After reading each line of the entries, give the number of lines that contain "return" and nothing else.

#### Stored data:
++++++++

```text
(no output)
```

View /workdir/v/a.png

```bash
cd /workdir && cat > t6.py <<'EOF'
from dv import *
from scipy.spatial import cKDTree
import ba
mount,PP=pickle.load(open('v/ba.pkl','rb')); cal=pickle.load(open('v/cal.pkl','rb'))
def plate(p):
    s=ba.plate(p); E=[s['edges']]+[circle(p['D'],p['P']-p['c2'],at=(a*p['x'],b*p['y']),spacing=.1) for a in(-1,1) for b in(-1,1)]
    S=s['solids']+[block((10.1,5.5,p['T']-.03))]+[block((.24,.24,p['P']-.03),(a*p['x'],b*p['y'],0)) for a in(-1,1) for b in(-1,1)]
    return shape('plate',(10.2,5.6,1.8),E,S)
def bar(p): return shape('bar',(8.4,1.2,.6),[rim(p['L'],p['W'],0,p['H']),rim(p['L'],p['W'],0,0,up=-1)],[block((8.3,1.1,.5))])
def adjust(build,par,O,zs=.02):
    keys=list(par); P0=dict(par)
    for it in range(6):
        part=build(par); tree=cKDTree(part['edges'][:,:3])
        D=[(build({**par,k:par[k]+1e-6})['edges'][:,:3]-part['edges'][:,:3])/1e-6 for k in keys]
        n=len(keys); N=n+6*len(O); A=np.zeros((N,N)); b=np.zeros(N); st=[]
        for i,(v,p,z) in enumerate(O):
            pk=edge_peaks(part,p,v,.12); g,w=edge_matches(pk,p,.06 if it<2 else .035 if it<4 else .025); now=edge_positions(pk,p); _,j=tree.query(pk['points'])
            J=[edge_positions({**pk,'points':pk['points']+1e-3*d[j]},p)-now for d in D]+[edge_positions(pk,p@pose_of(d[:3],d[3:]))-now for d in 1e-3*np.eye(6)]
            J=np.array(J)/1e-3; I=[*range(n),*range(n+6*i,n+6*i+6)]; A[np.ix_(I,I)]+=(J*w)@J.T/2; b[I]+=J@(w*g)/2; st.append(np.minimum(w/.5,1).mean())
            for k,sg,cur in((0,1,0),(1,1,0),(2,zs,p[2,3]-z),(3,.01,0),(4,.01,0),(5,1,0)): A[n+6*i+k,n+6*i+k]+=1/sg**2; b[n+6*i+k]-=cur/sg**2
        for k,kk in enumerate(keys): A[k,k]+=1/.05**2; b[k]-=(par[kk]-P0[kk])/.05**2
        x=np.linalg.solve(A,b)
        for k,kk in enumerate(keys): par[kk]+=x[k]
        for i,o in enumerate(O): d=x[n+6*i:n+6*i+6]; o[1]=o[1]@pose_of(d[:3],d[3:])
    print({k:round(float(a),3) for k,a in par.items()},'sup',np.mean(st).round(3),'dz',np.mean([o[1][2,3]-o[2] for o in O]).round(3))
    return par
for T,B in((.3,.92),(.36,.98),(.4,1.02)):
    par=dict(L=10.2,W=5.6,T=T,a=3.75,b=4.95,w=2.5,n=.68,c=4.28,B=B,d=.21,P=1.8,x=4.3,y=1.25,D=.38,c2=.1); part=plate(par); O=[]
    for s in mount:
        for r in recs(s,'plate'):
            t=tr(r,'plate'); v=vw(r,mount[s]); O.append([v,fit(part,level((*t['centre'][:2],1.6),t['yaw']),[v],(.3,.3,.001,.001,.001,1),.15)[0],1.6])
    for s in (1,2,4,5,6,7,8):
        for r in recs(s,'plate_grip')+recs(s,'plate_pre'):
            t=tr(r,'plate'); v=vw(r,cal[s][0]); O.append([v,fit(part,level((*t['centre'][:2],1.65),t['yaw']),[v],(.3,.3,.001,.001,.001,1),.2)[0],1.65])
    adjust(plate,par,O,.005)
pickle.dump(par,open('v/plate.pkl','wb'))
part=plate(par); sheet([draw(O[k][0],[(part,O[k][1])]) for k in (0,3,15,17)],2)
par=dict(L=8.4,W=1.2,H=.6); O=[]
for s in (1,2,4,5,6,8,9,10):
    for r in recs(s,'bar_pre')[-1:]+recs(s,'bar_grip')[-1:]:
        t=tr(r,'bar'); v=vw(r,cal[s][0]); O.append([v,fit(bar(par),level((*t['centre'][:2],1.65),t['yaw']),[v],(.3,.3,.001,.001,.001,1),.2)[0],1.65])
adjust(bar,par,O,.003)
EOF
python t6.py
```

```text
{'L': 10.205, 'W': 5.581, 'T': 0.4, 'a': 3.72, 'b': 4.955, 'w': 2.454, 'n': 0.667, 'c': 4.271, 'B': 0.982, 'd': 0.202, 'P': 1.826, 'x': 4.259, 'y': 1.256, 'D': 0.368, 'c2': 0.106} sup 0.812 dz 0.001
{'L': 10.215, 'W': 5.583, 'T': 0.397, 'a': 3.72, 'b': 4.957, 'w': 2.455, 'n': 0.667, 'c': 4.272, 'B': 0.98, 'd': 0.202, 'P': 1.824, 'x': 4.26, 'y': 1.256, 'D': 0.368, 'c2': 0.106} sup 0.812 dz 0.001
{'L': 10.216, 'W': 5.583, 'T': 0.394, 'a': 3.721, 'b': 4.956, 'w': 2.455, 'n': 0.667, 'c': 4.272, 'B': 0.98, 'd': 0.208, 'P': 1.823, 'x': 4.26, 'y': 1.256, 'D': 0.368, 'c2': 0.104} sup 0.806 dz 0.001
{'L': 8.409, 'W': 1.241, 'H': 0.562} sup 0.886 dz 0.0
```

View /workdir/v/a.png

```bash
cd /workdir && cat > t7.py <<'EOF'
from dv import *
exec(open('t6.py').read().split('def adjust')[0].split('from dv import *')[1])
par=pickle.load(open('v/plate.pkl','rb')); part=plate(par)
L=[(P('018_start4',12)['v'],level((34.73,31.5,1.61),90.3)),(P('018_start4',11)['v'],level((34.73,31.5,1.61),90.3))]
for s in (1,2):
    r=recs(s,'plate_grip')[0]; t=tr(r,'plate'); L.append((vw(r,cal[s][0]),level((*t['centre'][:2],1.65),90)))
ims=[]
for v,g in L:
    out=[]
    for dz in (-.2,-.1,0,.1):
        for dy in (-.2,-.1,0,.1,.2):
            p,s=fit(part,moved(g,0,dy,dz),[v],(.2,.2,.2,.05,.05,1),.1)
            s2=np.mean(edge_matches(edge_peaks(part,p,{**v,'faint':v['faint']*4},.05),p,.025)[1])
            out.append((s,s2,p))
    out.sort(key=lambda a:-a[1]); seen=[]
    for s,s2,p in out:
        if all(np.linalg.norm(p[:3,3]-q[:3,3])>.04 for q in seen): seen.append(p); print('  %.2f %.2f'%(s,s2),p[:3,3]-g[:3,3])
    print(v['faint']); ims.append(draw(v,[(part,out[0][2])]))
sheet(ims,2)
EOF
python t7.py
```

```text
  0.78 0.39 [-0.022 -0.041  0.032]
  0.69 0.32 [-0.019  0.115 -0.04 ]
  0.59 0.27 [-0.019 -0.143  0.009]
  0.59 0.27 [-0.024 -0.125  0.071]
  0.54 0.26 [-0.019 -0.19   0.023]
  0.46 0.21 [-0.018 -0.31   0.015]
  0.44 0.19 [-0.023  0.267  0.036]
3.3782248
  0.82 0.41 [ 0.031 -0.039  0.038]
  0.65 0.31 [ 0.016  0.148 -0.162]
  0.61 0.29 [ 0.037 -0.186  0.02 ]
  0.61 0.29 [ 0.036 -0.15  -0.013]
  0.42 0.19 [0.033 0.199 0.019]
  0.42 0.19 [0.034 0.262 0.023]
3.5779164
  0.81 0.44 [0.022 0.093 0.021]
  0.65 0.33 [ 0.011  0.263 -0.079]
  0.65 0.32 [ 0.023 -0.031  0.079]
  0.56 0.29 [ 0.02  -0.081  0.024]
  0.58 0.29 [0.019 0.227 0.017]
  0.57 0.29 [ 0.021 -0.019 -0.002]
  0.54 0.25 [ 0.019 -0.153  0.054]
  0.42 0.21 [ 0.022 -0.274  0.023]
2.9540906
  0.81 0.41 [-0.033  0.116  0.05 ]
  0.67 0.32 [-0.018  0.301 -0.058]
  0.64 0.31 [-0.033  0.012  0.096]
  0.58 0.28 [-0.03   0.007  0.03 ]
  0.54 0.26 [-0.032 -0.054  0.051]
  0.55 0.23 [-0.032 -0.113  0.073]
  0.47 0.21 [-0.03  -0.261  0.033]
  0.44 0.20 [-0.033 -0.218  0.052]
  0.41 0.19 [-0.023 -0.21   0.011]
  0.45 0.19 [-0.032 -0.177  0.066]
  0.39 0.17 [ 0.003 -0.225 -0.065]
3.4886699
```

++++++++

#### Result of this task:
3